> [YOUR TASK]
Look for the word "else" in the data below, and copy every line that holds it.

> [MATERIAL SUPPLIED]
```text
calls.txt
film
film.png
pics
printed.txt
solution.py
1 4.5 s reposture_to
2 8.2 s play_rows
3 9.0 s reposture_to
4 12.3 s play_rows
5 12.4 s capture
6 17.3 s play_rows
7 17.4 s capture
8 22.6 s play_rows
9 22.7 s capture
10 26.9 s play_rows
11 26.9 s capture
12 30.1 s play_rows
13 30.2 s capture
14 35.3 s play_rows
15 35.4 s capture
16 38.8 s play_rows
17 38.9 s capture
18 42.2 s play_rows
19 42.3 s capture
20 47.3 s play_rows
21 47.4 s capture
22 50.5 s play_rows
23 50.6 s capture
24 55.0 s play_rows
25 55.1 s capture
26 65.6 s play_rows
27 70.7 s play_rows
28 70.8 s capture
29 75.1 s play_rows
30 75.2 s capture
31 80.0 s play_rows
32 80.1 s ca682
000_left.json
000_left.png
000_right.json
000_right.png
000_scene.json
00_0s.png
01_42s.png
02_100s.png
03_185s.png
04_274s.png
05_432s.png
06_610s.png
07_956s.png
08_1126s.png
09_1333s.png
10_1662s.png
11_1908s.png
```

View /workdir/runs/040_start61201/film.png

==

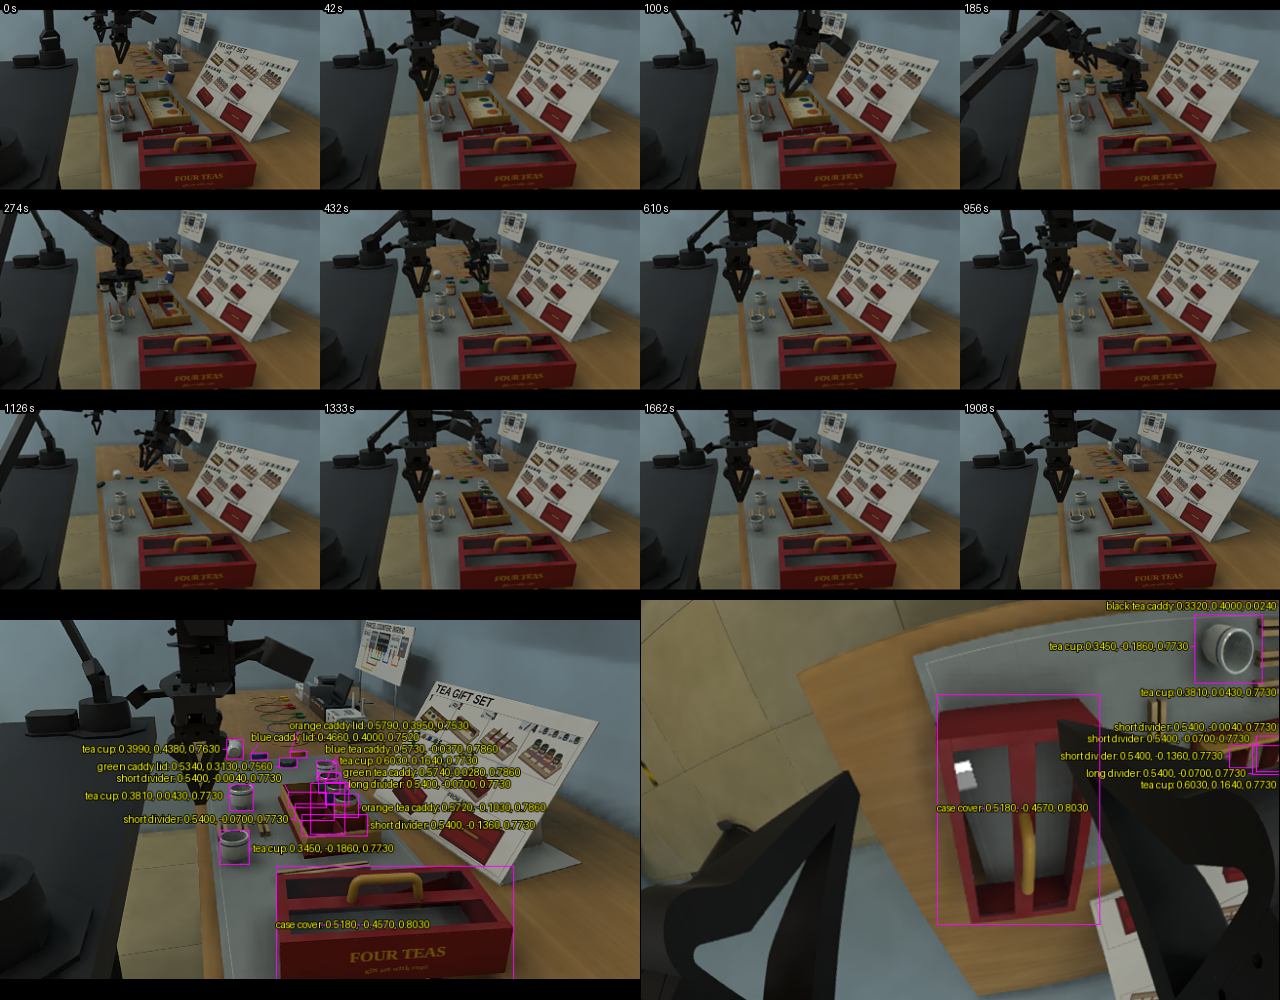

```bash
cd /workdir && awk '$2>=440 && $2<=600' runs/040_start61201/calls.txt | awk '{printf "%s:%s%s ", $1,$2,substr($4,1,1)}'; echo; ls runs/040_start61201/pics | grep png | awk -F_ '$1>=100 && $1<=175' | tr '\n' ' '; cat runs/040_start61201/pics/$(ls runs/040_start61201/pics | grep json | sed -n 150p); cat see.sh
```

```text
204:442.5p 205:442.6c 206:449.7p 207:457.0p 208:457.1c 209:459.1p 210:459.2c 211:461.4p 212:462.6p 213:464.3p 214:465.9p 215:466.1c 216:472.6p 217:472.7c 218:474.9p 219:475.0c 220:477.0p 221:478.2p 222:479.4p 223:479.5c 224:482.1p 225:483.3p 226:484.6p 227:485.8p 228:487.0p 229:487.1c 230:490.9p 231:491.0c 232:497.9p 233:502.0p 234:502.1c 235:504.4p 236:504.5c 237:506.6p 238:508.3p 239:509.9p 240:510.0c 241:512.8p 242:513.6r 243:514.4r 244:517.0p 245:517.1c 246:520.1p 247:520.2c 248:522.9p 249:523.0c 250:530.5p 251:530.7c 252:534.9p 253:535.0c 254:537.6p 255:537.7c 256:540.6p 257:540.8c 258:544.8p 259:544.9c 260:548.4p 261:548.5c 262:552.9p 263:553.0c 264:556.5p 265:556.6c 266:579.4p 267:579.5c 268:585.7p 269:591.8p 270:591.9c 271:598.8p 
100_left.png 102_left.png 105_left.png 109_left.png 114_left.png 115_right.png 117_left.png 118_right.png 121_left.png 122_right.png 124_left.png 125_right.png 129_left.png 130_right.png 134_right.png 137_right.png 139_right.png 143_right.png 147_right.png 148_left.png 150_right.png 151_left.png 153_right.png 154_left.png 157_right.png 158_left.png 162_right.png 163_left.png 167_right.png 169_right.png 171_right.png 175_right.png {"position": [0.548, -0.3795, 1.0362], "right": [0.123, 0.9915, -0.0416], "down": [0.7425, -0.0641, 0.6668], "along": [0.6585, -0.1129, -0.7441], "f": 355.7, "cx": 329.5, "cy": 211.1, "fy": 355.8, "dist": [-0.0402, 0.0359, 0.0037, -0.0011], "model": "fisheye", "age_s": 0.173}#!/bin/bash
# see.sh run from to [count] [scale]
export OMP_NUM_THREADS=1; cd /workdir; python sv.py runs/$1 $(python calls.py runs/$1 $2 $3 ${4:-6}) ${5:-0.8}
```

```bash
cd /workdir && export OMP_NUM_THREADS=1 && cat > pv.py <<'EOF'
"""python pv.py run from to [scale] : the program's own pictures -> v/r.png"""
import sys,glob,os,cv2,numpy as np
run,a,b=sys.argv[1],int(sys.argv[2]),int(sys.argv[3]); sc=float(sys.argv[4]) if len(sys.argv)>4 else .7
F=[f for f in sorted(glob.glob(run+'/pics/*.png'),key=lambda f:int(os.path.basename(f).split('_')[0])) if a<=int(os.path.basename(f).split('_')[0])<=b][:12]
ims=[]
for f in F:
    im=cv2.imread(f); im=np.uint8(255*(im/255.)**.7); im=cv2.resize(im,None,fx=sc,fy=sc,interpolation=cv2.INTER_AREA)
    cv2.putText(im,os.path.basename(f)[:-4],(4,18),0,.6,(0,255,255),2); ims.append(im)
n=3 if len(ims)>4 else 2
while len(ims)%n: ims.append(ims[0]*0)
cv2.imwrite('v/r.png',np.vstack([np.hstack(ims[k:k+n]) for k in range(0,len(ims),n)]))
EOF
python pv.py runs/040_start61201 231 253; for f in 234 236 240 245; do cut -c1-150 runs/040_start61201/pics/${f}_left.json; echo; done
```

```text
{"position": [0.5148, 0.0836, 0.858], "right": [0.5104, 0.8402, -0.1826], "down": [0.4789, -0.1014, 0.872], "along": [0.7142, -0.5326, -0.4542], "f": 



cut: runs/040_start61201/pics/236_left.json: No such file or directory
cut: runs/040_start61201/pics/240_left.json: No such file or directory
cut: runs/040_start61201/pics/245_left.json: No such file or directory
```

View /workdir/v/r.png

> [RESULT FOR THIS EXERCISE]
run,a,b=sys.argv[1],int(sys.argv[2]),int(sys.argv[3]); sc=float(sys.argv[4]) if len(sys.argv)>4 else .7
n=3 if len(ims)>4 else 2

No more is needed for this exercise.